Dallas Art Fair(s)

by Kelly Klaasmeyer July 7, 2011

Last week I wrote about Houston’s dueling art fairs coming up this fall.  Scheduled one month apart, each has a New York area organizer. It got me thinking about Dallas’s two art fairs last April, held on the same weekend and each locally organized. The fledgling Suite Art Fair debuted at the Belmont Hotel while the three-year-old The Dallas Art Fair continued at the Fashion Industry Gallery. With over 70 participants, the Dallas Art Fair had a trade-fair vibe (as do a lot of art fairs) but featured some interesting work as well some booths with a selection of clunkers. The Suite fair was fun and laid back with a backyard-party feel as visitors moved between rooms at the Belmont Hotel, a boutiqued-up vintage motor court. It only had fourteen participants and I don’t know that organizers or participants made much/any money but it seemed like the start of something cool. There were some good things and some not-so-good things but when stuff failed, it failed in funky rather than a banal-crap-to-put-over-your-couch way.

Having two fairs with two different approaches at the same time worked well in Dallas. Although they are both still evolving, esp. in the case of the Suite fair, they made me want to come back next year. I’m not a huge art fair enthusiast, but at their best, they can significantly help galleries and artists not only in terms of sales but also exposure and connections. The main benefit for viewers/collectors is that they bring together a wide variety of stuff to look at/buy in one place. Here are a couple highlights from the Dallas Art Fair and the Suite Art Fair last spring.

Cueto Project, NY had some really good stuff…

Nicolas Darrot’s talking, angst-filled animatronic parrot is tragicomedy at its best.

Cueto Project also represents Chris Sauter. Sauter created one of his sheet rock works on site. (Check out Mark and Angella Walley’s Glasstire video of Sauter in action.)  Cueto also brought one of the artist’s always-great upholstered pieces.

Chris Sauter, Sheetrock

I liked this hanging tangle of cast crap – from dental impressions to dice for your rear view mirror to god-knows-what. (It was outside Cueto Project, but can’t find my notes on who brought it or who it’s by.)

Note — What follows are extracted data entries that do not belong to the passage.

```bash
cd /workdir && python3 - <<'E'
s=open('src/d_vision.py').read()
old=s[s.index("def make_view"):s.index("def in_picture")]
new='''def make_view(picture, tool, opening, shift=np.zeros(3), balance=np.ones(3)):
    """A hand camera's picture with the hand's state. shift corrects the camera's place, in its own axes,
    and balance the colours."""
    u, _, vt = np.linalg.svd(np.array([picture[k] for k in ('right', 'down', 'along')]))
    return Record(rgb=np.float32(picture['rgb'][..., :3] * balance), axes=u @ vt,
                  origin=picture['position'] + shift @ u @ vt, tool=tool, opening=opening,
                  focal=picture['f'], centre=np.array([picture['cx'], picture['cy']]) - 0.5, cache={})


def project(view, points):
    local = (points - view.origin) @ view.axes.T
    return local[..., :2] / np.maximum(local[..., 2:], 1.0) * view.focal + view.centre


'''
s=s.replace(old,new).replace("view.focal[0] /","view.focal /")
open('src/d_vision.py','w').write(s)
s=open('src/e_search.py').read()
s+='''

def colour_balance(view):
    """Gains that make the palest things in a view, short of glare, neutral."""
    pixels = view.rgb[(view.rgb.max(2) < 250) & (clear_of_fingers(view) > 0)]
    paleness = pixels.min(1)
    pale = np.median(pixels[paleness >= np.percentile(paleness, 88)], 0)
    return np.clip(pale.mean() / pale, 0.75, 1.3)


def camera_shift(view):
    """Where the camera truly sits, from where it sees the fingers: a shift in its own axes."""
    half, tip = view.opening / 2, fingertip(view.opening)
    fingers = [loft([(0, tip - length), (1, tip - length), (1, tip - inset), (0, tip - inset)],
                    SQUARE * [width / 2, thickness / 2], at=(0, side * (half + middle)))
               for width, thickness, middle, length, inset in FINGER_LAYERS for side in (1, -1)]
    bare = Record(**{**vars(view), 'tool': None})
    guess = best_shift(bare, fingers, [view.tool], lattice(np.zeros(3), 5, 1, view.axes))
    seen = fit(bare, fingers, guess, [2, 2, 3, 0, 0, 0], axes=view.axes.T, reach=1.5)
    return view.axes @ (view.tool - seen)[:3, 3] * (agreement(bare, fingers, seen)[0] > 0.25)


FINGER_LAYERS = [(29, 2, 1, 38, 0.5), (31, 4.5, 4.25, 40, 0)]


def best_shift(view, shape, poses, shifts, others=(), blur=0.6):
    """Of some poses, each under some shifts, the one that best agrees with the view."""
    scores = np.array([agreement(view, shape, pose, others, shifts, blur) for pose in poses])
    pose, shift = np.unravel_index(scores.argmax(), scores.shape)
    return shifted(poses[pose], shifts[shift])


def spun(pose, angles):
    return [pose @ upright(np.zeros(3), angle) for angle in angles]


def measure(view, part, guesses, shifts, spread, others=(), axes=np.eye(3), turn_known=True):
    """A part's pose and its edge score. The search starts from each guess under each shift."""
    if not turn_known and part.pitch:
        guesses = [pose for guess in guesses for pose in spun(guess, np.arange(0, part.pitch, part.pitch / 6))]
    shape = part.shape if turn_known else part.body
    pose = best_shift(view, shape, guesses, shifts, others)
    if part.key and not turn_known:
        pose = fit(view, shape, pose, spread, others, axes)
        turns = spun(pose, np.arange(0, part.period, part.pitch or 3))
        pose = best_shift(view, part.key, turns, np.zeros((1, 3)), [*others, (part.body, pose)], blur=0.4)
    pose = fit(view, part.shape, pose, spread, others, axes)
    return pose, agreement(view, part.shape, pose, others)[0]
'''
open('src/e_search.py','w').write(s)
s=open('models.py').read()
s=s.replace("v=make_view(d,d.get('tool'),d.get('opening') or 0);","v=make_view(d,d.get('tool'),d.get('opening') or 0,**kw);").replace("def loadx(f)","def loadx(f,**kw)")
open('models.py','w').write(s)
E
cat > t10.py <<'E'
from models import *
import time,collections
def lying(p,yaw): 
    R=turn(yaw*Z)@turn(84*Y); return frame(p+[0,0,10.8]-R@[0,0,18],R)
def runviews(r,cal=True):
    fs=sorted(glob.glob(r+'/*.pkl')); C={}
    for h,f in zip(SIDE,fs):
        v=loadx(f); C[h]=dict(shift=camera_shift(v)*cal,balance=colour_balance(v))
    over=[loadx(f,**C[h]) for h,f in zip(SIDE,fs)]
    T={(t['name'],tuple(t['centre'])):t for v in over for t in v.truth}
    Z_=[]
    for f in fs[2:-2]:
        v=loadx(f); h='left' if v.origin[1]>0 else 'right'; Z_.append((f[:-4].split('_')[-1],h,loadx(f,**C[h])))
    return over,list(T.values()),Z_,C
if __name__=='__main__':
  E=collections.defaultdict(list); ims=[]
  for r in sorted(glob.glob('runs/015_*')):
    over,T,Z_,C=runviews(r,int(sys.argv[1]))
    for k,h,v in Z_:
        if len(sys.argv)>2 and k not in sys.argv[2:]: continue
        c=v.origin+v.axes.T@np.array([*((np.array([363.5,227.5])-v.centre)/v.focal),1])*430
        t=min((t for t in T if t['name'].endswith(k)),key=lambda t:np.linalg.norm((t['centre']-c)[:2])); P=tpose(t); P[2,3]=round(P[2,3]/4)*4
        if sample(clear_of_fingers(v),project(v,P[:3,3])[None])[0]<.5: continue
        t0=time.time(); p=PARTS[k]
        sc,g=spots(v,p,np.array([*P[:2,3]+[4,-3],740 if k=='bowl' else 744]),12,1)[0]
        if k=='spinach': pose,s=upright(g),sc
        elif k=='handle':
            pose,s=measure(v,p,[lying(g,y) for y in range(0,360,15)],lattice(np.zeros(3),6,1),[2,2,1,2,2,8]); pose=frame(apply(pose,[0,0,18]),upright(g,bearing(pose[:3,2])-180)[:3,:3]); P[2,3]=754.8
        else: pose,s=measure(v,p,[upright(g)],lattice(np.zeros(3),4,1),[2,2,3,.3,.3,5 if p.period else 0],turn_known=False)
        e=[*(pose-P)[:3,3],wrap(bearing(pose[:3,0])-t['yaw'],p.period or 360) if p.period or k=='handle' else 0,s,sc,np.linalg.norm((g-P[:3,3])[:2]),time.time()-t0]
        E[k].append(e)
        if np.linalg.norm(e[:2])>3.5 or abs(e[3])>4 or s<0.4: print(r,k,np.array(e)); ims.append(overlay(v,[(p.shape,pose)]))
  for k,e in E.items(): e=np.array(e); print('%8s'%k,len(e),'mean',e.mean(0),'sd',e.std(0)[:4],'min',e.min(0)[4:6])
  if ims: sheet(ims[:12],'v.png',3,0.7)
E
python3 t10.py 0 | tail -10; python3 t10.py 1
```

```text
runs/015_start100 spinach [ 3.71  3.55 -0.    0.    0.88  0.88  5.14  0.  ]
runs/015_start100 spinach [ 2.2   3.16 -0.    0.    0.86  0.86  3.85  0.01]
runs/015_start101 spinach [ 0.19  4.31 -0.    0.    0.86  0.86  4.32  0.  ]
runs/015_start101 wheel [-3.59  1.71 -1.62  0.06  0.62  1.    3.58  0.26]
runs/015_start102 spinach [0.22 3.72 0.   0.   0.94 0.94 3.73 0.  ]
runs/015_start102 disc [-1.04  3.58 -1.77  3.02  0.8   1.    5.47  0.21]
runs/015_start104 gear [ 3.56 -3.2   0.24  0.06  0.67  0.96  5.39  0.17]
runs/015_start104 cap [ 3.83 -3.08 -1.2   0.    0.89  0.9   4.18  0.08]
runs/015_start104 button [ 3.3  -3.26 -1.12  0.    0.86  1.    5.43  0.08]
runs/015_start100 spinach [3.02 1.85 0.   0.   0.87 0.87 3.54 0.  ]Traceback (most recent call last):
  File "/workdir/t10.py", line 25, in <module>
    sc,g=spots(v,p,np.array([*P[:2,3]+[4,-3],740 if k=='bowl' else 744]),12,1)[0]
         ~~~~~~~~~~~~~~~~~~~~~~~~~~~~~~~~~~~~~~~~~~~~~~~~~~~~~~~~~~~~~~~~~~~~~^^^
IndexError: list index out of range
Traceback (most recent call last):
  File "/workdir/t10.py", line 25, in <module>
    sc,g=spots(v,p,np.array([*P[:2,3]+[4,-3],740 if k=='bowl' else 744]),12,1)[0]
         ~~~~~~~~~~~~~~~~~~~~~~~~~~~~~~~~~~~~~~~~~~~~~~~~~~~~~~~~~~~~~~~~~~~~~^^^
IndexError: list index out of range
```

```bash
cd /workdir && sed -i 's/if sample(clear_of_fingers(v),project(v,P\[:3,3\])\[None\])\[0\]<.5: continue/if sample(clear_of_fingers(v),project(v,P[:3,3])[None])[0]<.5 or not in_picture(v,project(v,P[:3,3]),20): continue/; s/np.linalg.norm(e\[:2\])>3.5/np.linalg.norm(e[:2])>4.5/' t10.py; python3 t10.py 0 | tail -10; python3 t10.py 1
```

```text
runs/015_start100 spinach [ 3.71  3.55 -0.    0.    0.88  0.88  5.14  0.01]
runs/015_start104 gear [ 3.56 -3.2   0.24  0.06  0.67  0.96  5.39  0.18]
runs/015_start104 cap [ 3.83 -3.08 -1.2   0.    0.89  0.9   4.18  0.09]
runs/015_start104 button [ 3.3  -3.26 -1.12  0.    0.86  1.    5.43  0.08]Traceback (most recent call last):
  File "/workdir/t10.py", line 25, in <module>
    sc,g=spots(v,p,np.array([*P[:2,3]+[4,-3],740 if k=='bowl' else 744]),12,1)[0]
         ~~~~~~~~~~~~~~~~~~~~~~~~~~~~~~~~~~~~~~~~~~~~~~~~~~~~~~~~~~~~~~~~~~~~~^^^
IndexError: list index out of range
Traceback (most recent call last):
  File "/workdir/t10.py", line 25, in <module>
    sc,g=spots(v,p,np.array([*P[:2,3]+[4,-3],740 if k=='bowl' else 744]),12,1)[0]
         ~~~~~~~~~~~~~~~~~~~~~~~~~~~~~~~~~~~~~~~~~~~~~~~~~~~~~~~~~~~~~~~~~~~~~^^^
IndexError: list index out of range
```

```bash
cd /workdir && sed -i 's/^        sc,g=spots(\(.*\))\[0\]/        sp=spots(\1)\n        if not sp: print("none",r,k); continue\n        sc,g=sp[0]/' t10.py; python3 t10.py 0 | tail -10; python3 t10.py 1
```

Chul-Hyun Ahn’s light-and-seemingly-infinite-space sculptures were on view at C. Grimaldis Gallery, Baltimore.

Chul-Hyun Ahn, C. Grimaldis Gallery, Baltimore.

Visual Echo Experiment, Chul-Hyun Ahn

Glen Fogel’s graffiti-ed Twilight vampire images at Callicoon Fine Arts, Calicoon, NY.

Glen Fogle Twilight vampire image Callicoon Fine Arts, Calicoon

Over at Howard Scott Gallery, NY, Atta Kwami had some wonderfully wonky, thickly painted abstraction.

Art fairs aren’t the easiest places to present video and there wasn’t a lot on view. This piece by Asya Reznikov at Nancy Hoffman Gallery, NY was really nice. Projected into a cardboard box, it showed hands leafing through art books.


At Gavlak Gallery, Palm Beach, Rob Wynne had a cool poured and mirrored glass text piece.


More nice text work Willam Shearburn Gallery, St. Louis. Boundless Joy by Todd Norsten.


Durham Press
brought John Giorno’s Welcoming the Flowers, 2007, a portfolio of 18 screenprinted poems, complete with wooden case.

I can’t find who did this or who showed it but I thought it was funny.

(Another nice text piece but I can't remember who did it or who showed it!)

Mel Bochner, Forgetful.

Mel Bochner, Forgetful

Over at The Suite Art Fair, David Shelton Gallery, San Antonio was the standout. Shelton showed some great work by the always-wonderful Alejandro Diaz.

Hills Snyder and Sala Diaz, SA, brought Erick Jackson‘s bright/funny/creepy paintings.
Erick Jackson

Dallas’s The Public Trust showed Taro-Kun’s Bad Dates, 2010. (I’m thinking the hotel light reflected in the glass kinda works…)

Meanwhile, M’s hysterical video, From here to maturity, presented by the Suite fair and D Magazine, was screened in a hotel room all its own.